2.《ネタバレ》 ジョン・クラカワーの原作はクリスのアラスカ入りまでの放浪生活を追い、彼が出会った人々を広く取材して、その行動と言動を丹念に拾い集める。このノンフィクション・ノベルは一人の青年のセンセーショナルな死を出発点としているが、クリスという一風変わった、それでいて実に魅力あふれる青年の生き様を様々な角度で描き抜いていることが最大の面白さであると感じる。
クリスの人物像。彼は単なる自分探しを求める夢見がちな若者の一人ではなかった。トルストイとソローをこよなく愛する厳格な理想主義者で孤独と自然を崇拝し、それでいて真に文学的な青年でもあった。理知の上に立つ無謀さ。心に屈折を抱えながらも自らの強さを過信するが故に様々なものが赦せなかった青年が2年間の放浪の中で、そして荒野での生活によって徐々に変化し、生きる可能性を掴む。人々とのふれあいの中で心を残す。
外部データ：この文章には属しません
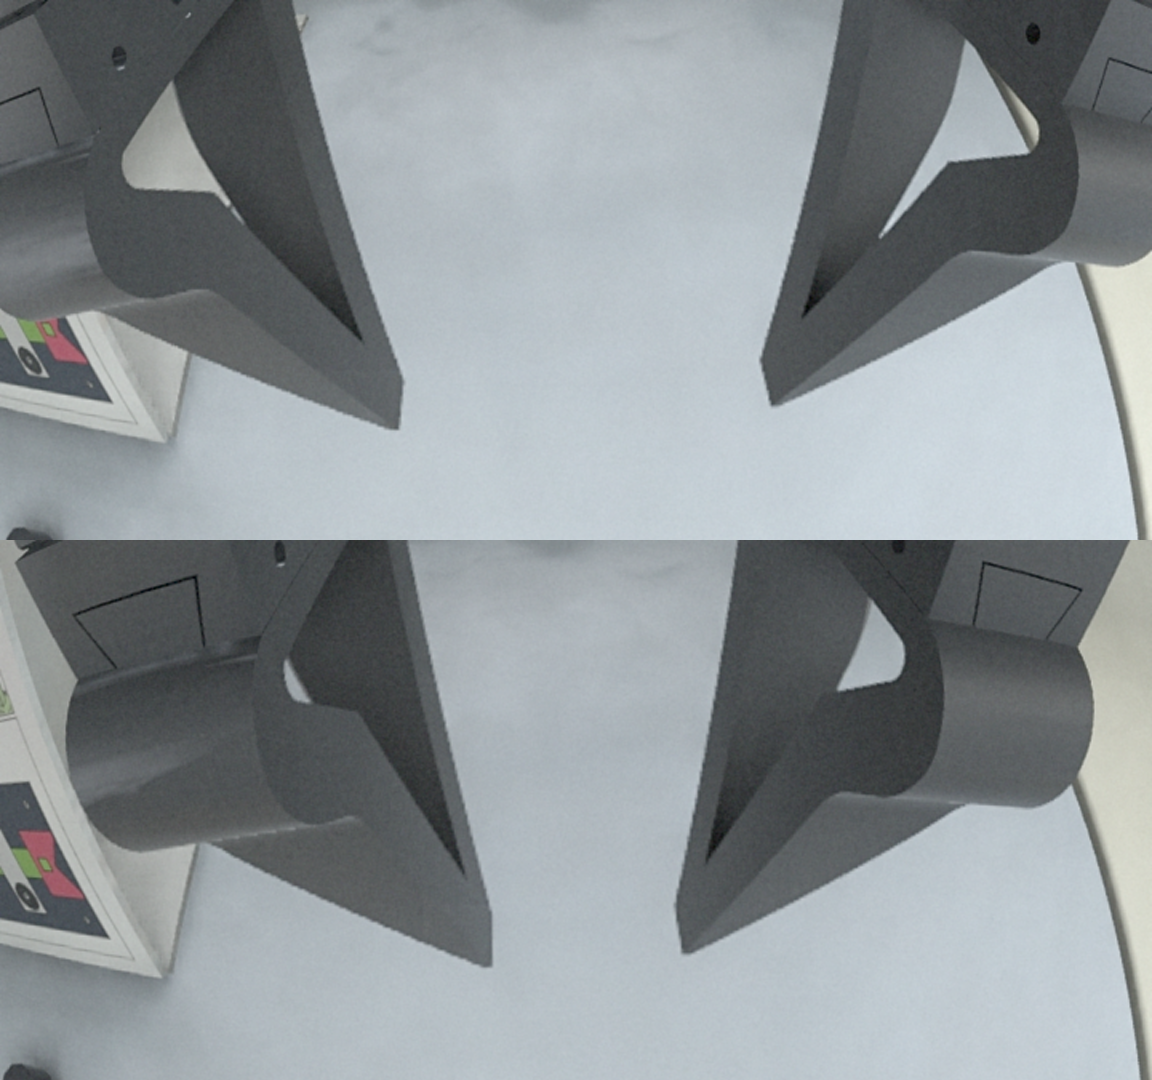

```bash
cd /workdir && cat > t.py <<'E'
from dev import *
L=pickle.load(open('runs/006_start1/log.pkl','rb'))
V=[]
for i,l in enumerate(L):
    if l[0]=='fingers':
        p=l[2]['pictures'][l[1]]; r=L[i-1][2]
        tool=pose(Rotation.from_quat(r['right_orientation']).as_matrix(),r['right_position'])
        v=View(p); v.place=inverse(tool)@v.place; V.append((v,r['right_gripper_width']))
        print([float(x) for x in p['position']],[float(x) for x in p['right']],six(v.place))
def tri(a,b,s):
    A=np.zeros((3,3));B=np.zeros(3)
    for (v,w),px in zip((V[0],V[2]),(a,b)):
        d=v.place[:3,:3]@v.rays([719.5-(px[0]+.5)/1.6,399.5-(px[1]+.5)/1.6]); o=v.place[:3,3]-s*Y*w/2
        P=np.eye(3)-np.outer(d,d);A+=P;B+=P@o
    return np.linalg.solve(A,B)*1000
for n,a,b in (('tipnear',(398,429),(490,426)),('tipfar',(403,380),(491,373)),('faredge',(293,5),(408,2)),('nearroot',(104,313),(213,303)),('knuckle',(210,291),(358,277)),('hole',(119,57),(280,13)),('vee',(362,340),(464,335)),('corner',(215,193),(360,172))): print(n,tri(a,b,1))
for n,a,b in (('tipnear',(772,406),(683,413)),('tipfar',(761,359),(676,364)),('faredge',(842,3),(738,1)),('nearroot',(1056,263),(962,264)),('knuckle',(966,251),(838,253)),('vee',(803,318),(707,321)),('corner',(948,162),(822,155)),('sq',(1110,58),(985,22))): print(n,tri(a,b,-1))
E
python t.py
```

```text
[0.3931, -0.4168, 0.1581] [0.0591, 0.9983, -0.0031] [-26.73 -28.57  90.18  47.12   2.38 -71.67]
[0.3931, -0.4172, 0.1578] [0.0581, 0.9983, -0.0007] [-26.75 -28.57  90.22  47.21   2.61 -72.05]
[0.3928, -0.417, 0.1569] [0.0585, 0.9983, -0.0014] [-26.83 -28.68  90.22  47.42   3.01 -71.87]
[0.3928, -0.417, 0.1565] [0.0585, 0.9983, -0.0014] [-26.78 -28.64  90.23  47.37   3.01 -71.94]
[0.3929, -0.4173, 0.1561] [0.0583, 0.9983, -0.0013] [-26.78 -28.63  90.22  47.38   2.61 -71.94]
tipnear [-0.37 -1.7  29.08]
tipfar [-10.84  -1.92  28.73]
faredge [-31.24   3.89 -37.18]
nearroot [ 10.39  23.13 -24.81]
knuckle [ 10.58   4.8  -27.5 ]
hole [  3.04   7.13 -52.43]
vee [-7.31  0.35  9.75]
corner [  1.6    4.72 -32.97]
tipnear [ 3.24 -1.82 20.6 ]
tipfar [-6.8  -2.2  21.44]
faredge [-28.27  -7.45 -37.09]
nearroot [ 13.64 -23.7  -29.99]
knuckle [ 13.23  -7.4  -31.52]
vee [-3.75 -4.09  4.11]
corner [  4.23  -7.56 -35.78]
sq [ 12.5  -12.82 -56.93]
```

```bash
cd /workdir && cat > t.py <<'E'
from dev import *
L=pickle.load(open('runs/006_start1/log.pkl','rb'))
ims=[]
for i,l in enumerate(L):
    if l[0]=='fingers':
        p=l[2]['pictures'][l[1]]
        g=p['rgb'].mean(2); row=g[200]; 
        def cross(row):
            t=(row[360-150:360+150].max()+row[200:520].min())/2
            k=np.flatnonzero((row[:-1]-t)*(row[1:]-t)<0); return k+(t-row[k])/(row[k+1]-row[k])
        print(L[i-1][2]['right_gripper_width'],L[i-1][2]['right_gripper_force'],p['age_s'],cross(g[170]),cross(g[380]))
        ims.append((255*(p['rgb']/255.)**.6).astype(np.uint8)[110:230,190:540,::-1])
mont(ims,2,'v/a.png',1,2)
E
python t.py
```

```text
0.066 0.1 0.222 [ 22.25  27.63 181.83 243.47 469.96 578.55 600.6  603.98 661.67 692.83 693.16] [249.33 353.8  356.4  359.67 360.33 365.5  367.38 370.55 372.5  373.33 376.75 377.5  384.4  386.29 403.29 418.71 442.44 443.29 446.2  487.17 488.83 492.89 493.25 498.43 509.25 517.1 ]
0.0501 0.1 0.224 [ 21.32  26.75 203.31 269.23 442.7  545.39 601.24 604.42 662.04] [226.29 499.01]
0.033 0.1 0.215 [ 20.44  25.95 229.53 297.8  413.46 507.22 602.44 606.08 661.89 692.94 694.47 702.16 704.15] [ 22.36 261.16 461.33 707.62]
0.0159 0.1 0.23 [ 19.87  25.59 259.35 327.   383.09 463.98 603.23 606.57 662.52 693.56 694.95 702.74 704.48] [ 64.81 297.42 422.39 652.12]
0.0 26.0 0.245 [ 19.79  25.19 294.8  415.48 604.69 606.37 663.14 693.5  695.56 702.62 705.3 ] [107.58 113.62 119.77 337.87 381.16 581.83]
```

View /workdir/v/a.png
最終的に彼は死んでしまったけれど、彼の生は、彼と出会った人々の心に確実に生きている。そのことが伝える生の重みを原作であるノンフィクション・ノベルは拾い上げ、そして映画が主題化し物語として紡がれた。
映画は正にショーン・ペンの作品となっている。原作はクリスという人格を外側から炙り出すパズルのような構成となっているが、映画はクリスという実体の行動を中心にして話が進められる「物語」としてある。原作によって炙り出されたクリスという人間像をショーン・ペンは自らの思想性によって肉付けし、物語の主人公として見事に再生させた。映画は、70年代ニューシネマ風のロード・ムーヴィーとして観ることができるだろう。ニューシネマの掟通りに主人公は最後に死んでしまうが、そこには明らかに「光」があった。この光こそ、ショーン・ペンの映画的主題である現代的な「赦し」の物語なのだと僕は思う。クリスが真実を求めた先に見えたものは、ふれあいの中で知った人の弱さであり、そして大自然に対した自らの弱さであった。彼は自らの中で家族と対話する。自分が自分であることを認める。そして、全てを赦したのだと僕は思う。そういう物語としてこの物語はある。
現代に荒野はもう存在しない。彼は地図を放棄することで荒野を創出し、その中で自らの経験によって思想を鍛錬しようとした。荒野へ。理知の上に立つ無謀さ。これこそが失われかけたフロンティア精神の源泉で、現代の想像力を超えた強烈な憧憬なのかもしれない。